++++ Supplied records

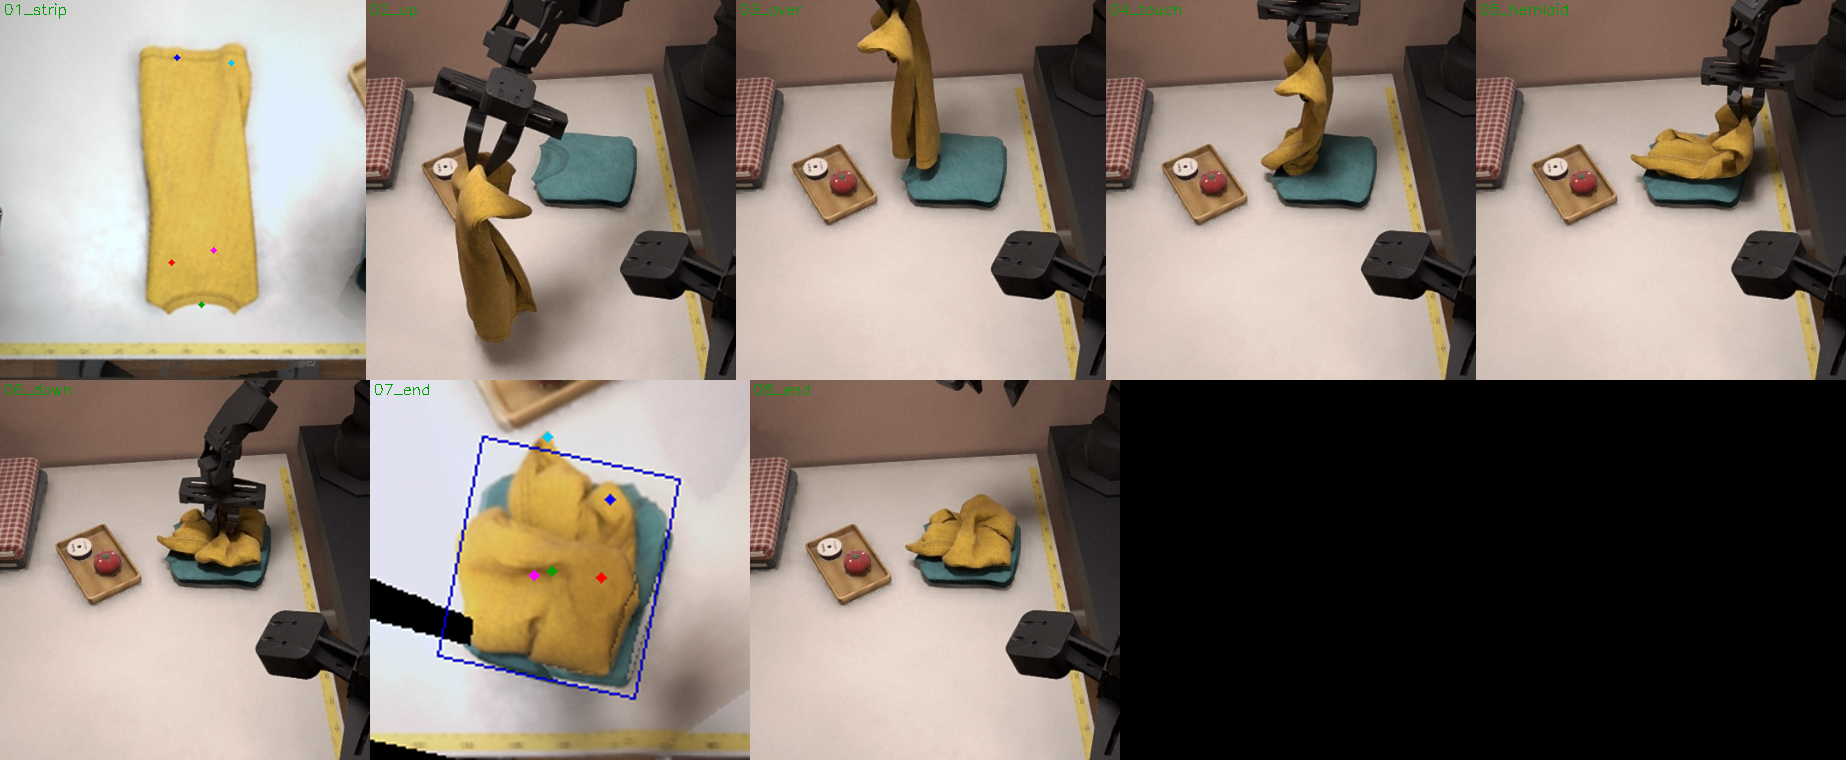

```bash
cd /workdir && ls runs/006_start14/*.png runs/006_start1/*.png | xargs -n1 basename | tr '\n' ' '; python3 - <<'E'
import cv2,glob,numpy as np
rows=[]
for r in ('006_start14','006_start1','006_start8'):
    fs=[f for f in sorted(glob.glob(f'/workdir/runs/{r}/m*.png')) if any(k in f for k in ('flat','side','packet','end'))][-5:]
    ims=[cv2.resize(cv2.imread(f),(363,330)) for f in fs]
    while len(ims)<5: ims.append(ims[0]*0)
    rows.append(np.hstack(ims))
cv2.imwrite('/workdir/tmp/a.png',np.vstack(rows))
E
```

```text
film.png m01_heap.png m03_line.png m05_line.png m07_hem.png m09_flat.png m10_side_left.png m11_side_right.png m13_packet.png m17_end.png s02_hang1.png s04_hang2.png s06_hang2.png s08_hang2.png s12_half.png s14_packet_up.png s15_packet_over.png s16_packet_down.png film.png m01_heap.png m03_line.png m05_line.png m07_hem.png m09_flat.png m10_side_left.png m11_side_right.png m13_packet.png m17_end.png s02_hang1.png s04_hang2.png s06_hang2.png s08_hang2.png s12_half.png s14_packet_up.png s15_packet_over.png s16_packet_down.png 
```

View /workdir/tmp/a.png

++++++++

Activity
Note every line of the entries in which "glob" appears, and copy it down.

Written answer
import cv2,glob,numpy as np
    fs=[f for f in sorted(glob.glob(f'/workdir/runs/{r}/m*.png')) if any(k in f for k in ('flat','side','packet','end'))][-5:]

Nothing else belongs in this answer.